Ben sagte zu ihm: „Lass ihn lieber, Max, wir müssen erstmal die Scherben beseitigen.“
Max stand unter Schock. Auch ihr Lehrer kniete nun neben Jerome und untersuchte ihn linkisch.
Ben fragte höflich: „Herr Bündner, ich gehöre zum Schulsanitätsdienst, soll ich das vielleicht machen?“
Frank Bündner stand auf und sah erleichtert aus: „Ja, mach das, Ben.“
Dann wandte er sich an die anderen. „Felix, hast du ein Handy? Ruf sofort die 112 an, sie sollen zur Schule kommen! Mike, renn runter ins Sekretariat und sag dort Bescheid!“
Mit fachkundigen Händen fühlte Ben nach dem Puls, überprüfte die Atmung und fegte vorsichtig ein paar Glassplitter beiseite.
Er rief den anderen zu: „Wir müssen ihn anders lagern, räumt mal das ganze Zeug auf dem Boden zur Seite.“
Schnell packten ein paar Mitschüler mit an. Sie zogen Stühle und Tische beiseite, bis eine große Lücke entstand. Marie hatte geistesgegenwärtig den Besen aus der Ecke geholt und fegte die Scherben beiseite. Fachmännisch legte Ben Jerome in die stabile Seitenlage und schob ihm dann noch eine Jacke unter den Kopf. Jerome war leichenblass und schweißgebadet und gab immer noch keinen Mucks von sich. Max kniete hinter ihm und redete leise auf ihn ein, eine Hand auf seiner Schulter. Er sah sehr unglücklich und besorgt aus.
„Eileen?“ Ben schaute hoch und sah sich nach seiner Freundin um. „Könntest du mir bitte etwas Verbandszeug bringen. Die Wunde an seiner Hand blutet wie Sau.“
Eileen holte Verbandsmaterial. Ben zog sich Einmalhandschuhe über und versorgte die Wunde.

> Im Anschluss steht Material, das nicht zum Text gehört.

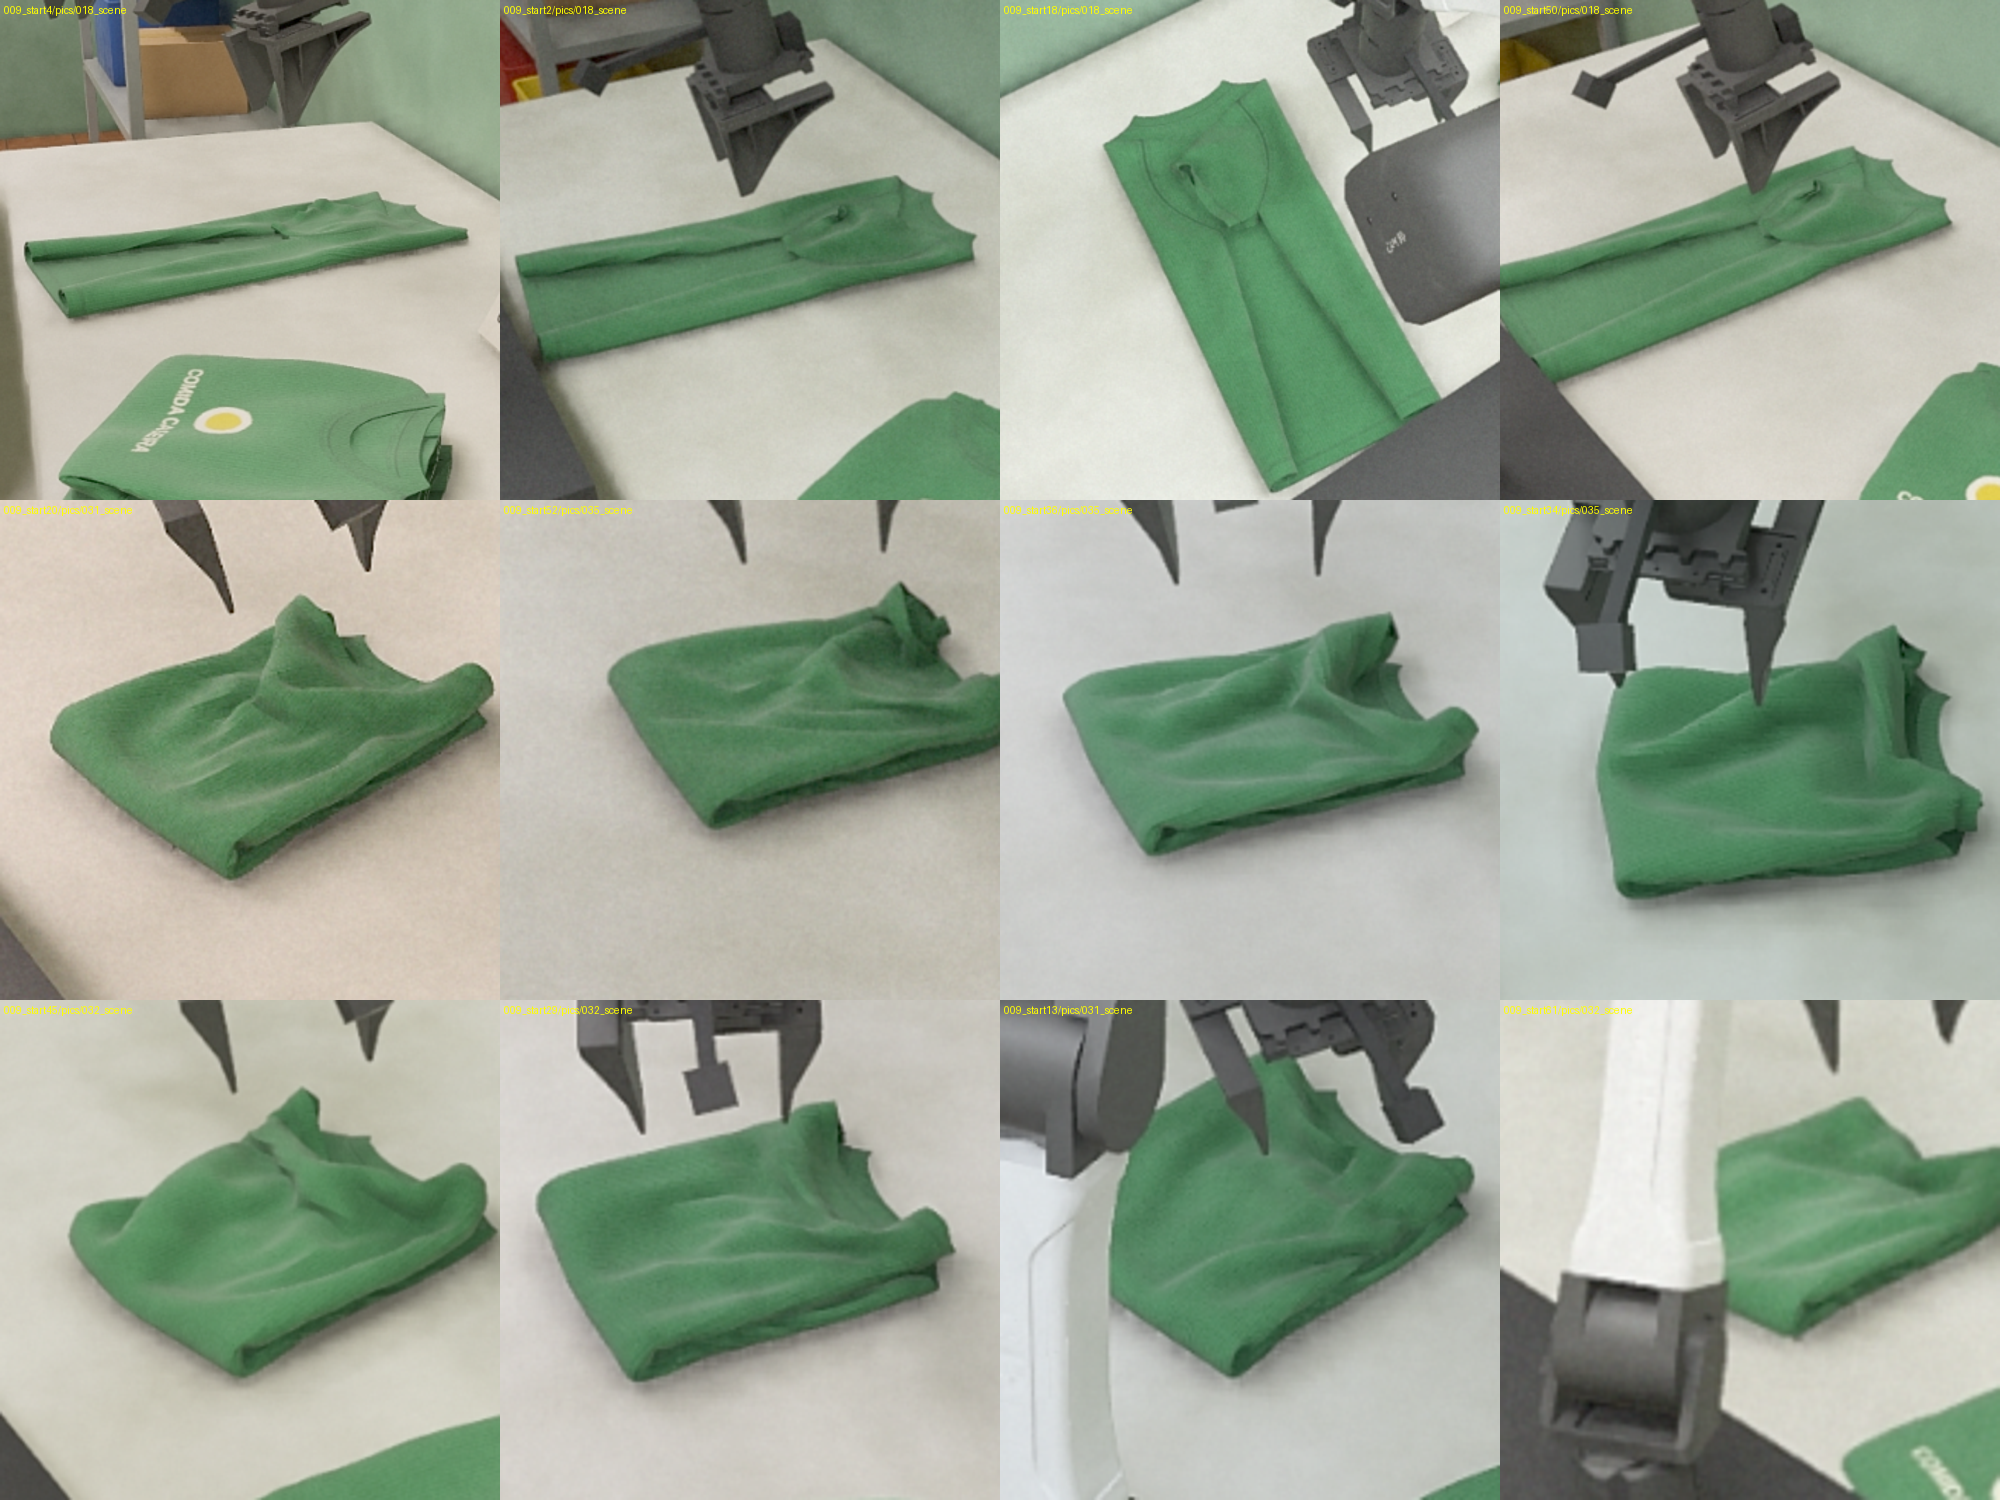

Inzwischen interviewte der Lehrer die Schülerinnen und Schüler: „Weiß jemand, was mit Jerome los ist, war er krank oder ging es ihm nicht gut?“
Die Schüler zuckten mit den Schultern und redeten durcheinander, keiner konnte sich daran erinnern, dass irgendetwas mit ihm nicht in Ordnung war.
„Nein, mir ist nichts aufgefallen“, sagte Marie. „Er hatte Appetit wie immer!“
Eileen schaute in die Runde, ihre Klassenkameraden sahen erschrocken aus. Sie standen um Jerome herum, sprachen leise und mutmaßten über die Gründe für den Zusammenbruch. Sie bewunderte Ben, der sich ruhig und umsichtig um Jerome kümmerte. In seinen Augen konnte sie tiefe Besorgnis sehen. Die Stimmung wurde immer beklommener, je länger Jerome kein Lebenszeichen von sich gab. Einige gaben zweifelhafte gute Ratschläge, wie: ein Eimer kaltes Wasser könnte helfen.
„Vielleicht ist er ja auf den Kopf gefallen und deshalb bewusstlos?“, fragte Marie.
„Im Krankenhaus werden sie bestimmt schnell feststellen, was ihm fehlt“, versuchte Frank Bündner seine Schüler zu beruhigen. „Ich höre schon das Martinshorn, ein Glück! Rick, bitte hol die Sanitäter hoch.“
Die Rettungssanitäter untersuchten Jerome kurz und packten ihn auf die Trage. Max hatte sich die beiden Rucksäcke und Jacken geschnappt und folgte ihnen. Er würde seinen Freund nicht alleine lassen.
Eileen sah vom Fenster aus zu, wie der Krankenwagen losfuhr. Jerome hatte das Bewusstsein noch nicht wiedererlangt, und sie sorgte sich um ihn.
„Was könnte denn mit ihm los sein, Ben?“
„Ich habe keine Ahnung. Aber ich habe gesehen, dass er bereits bewusstlos war, als er gestürzt ist. Und er ist auch nicht mit dem Kopf zuerst aufgeschlagen, der Sturz kann eigentlich nicht die Ursache für seine Bewusstlosigkeit sein.“
Moleküle. Moleküle hatten sein Leben begleitet. Auf Moleküle konnte man sich verlassen. Anders als auf Menschen, die enttäuschten einen immer. In manche Menschen hatte er große Hoffnungen gesetzt. Er hatte sich Mühe gegeben und ihnen geholfen, aber sie hatten ihn im Stich gelassen. Deshalb mochte er die Menschen nicht mehr. Tiere mochte er auch nicht. Nur Pflanzen, die hatten eine gewisse Berechtigung.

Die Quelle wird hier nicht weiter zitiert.